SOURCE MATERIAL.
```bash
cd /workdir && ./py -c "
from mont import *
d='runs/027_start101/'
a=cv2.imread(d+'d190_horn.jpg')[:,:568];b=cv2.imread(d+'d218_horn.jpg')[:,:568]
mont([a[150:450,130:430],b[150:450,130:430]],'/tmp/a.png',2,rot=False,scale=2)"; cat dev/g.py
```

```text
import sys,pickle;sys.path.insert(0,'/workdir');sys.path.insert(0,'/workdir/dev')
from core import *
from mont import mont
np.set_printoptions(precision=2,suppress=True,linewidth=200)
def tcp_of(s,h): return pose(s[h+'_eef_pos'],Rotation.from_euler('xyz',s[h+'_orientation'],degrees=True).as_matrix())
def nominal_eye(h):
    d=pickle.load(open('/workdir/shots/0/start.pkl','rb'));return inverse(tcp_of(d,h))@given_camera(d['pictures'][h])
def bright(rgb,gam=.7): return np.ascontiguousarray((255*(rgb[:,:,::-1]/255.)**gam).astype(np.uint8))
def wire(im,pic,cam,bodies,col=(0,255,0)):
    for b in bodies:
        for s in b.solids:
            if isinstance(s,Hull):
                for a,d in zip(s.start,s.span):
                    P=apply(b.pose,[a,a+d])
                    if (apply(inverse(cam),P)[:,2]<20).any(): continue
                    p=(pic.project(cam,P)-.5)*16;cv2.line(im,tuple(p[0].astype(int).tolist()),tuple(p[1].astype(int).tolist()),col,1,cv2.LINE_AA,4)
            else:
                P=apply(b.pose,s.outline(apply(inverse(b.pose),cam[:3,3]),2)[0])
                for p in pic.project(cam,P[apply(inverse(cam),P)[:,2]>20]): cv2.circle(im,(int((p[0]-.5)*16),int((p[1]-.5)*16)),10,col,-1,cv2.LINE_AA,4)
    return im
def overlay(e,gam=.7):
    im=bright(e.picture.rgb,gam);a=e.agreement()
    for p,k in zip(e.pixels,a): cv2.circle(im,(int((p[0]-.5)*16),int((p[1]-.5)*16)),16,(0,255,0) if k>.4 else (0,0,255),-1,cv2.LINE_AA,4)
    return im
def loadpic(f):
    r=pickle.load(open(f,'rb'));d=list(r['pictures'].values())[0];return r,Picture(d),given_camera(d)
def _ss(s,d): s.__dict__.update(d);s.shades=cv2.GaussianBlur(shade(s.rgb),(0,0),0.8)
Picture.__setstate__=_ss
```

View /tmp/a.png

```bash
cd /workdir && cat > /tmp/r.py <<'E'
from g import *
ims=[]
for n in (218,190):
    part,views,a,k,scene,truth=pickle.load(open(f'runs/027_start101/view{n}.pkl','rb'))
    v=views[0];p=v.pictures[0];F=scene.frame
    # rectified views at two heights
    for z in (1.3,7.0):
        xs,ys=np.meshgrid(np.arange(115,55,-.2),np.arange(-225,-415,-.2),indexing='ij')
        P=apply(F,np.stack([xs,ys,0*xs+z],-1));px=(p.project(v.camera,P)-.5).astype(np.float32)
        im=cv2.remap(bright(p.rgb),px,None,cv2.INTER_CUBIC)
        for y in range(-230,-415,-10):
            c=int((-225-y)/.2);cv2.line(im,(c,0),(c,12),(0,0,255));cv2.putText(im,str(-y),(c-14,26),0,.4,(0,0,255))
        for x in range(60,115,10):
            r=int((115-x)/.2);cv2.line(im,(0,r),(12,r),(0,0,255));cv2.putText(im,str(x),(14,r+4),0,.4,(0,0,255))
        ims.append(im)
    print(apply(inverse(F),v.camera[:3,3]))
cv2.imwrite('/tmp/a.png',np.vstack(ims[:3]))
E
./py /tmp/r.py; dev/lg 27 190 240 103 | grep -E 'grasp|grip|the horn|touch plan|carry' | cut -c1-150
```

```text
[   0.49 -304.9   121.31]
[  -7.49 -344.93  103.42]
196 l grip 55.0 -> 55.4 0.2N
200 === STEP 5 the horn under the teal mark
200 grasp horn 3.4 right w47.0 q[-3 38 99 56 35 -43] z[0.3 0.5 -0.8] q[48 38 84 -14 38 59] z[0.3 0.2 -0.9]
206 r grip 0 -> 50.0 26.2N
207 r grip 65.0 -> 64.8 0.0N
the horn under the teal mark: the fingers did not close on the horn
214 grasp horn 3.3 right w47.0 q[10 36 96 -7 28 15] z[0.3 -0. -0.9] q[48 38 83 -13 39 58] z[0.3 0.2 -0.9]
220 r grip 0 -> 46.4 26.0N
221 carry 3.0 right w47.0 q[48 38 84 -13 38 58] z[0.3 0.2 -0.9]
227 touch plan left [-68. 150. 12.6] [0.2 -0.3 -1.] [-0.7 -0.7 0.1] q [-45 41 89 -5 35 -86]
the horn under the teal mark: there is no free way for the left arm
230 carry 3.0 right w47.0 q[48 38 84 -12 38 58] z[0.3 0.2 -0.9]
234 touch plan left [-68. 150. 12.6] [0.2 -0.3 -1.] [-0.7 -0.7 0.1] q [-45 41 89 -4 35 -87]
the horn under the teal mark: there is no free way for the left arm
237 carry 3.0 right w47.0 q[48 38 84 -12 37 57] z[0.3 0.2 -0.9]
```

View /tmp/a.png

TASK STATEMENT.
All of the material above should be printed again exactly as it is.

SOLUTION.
```bash
cd /workdir && ./py -c "
from mont import *
d='runs/027_start101/'
a=cv2.imread(d+'d190_horn.jpg')[:,:568];b=cv2.imread(d+'d218_horn.jpg')[:,:568]
mont([a[150:450,130:430],b[150:450,130:430]],'/tmp/a.png',2,rot=False,scale=2)"; cat dev/g.py
```

```text
import sys,pickle;sys.path.insert(0,'/workdir');sys.path.insert(0,'/workdir/dev')
from core import *
from mont import mont
np.set_printoptions(precision=2,suppress=True,linewidth=200)
def tcp_of(s,h): return pose(s[h+'_eef_pos'],Rotation.from_euler('xyz',s[h+'_orientation'],degrees=True).as_matrix())
def nominal_eye(h):
    d=pickle.load(open('/workdir/shots/0/start.pkl','rb'));return inverse(tcp_of(d,h))@given_camera(d['pictures'][h])
def bright(rgb,gam=.7): return np.ascontiguousarray((255*(rgb[:,:,::-1]/255.)**gam).astype(np.uint8))
def wire(im,pic,cam,bodies,col=(0,255,0)):
    for b in bodies:
        for s in b.solids:
            if isinstance(s,Hull):
                for a,d in zip(s.start,s.span):
                    P=apply(b.pose,[a,a+d])
                    if (apply(inverse(cam),P)[:,2]<20).any(): continue
                    p=(pic.project(cam,P)-.5)*16;cv2.line(im,tuple(p[0].astype(int).tolist()),tuple(p[1].astype(int).tolist()),col,1,cv2.LINE_AA,4)
            else:
                P=apply(b.pose,s.outline(apply(inverse(b.pose),cam[:3,3]),2)[0])
                for p in pic.project(cam,P[apply(inverse(cam),P)[:,2]>20]): cv2.circle(im,(int((p[0]-.5)*16),int((p[1]-.5)*16)),10,col,-1,cv2.LINE_AA,4)
    return im
def overlay(e,gam=.7):
    im=bright(e.picture.rgb,gam);a=e.agreement()
    for p,k in zip(e.pixels,a): cv2.circle(im,(int((p[0]-.5)*16),int((p[1]-.5)*16)),16,(0,255,0) if k>.4 else (0,0,255),-1,cv2.LINE_AA,4)
    return im
def loadpic(f):
    r=pickle.load(open(f,'rb'));d=list(r['pictures'].values())[0];return r,Picture(d),given_camera(d)
def _ss(s,d): s.__dict__.update(d);s.shades=cv2.GaussianBlur(shade(s.rgb),(0,0),0.8)
Picture.__setstate__=_ss
```

View /tmp/a.png

```bash
cd /workdir && cat > /tmp/r.py <<'E'
from g import *
ims=[]
for n in (218,190):
    part,views,a,k,scene,truth=pickle.load(open(f'runs/027_start101/view{n}.pkl','rb'))
    v=views[0];p=v.pictures[0];F=scene.frame
    # rectified views at two heights
    for z in (1.3,7.0):
        xs,ys=np.meshgrid(np.arange(115,55,-.2),np.arange(-225,-415,-.2),indexing='ij')
        P=apply(F,np.stack([xs,ys,0*xs+z],-1));px=(p.project(v.camera,P)-.5).astype(np.float32)
        im=cv2.remap(bright(p.rgb),px,None,cv2.INTER_CUBIC)
        for y in range(-230,-415,-10):
            c=int((-225-y)/.2);cv2.line(im,(c,0),(c,12),(0,0,255));cv2.putText(im,str(-y),(c-14,26),0,.4,(0,0,255))
        for x in range(60,115,10):
            r=int((115-x)/.2);cv2.line(im,(0,r),(12,r),(0,0,255));cv2.putText(im,str(x),(14,r+4),0,.4,(0,0,255))
        ims.append(im)
    print(apply(inverse(F),v.camera[:3,3]))
cv2.imwrite('/tmp/a.png',np.vstack(ims[:3]))
E
./py /tmp/r.py; dev/lg 27 190 240 103 | grep -E 'grasp|grip|the horn|touch plan|carry' | cut -c1-150
```

```text
[   0.49 -304.9   121.31]
[  -7.49 -344.93  103.42]
196 l grip 55.0 -> 55.4 0.2N
200 === STEP 5 the horn under the teal mark
200 grasp horn 3.4 right w47.0 q[-3 38 99 56 35 -43] z[0.3 0.5 -0.8] q[48 38 84 -14 38 59] z[0.3 0.2 -0.9]
206 r grip 0 -> 50.0 26.2N
207 r grip 65.0 -> 64.8 0.0N
the horn under the teal mark: the fingers did not close on the horn
214 grasp horn 3.3 right w47.0 q[10 36 96 -7 28 15] z[0.3 -0. -0.9] q[48 38 83 -13 39 58] z[0.3 0.2 -0.9]
220 r grip 0 -> 46.4 26.0N
221 carry 3.0 right w47.0 q[48 38 84 -13 38 58] z[0.3 0.2 -0.9]
227 touch plan left [-68. 150. 12.6] [0.2 -0.3 -1.] [-0.7 -0.7 0.1] q [-45 41 89 -5 35 -86]
the horn under the teal mark: there is no free way for the left arm
230 carry 3.0 right w47.0 q[48 38 84 -12 38 58] z[0.3 0.2 -0.9]
234 touch plan left [-68. 150. 12.6] [0.2 -0.3 -1.] [-0.7 -0.7 0.1] q [-45 41 89 -4 35 -87]
the horn under the teal mark: there is no free way for the left arm
237 carry 3.0 right w47.0 q[48 38 84 -12 37 57] z[0.3 0.2 -0.9]
```

View /tmp/a.png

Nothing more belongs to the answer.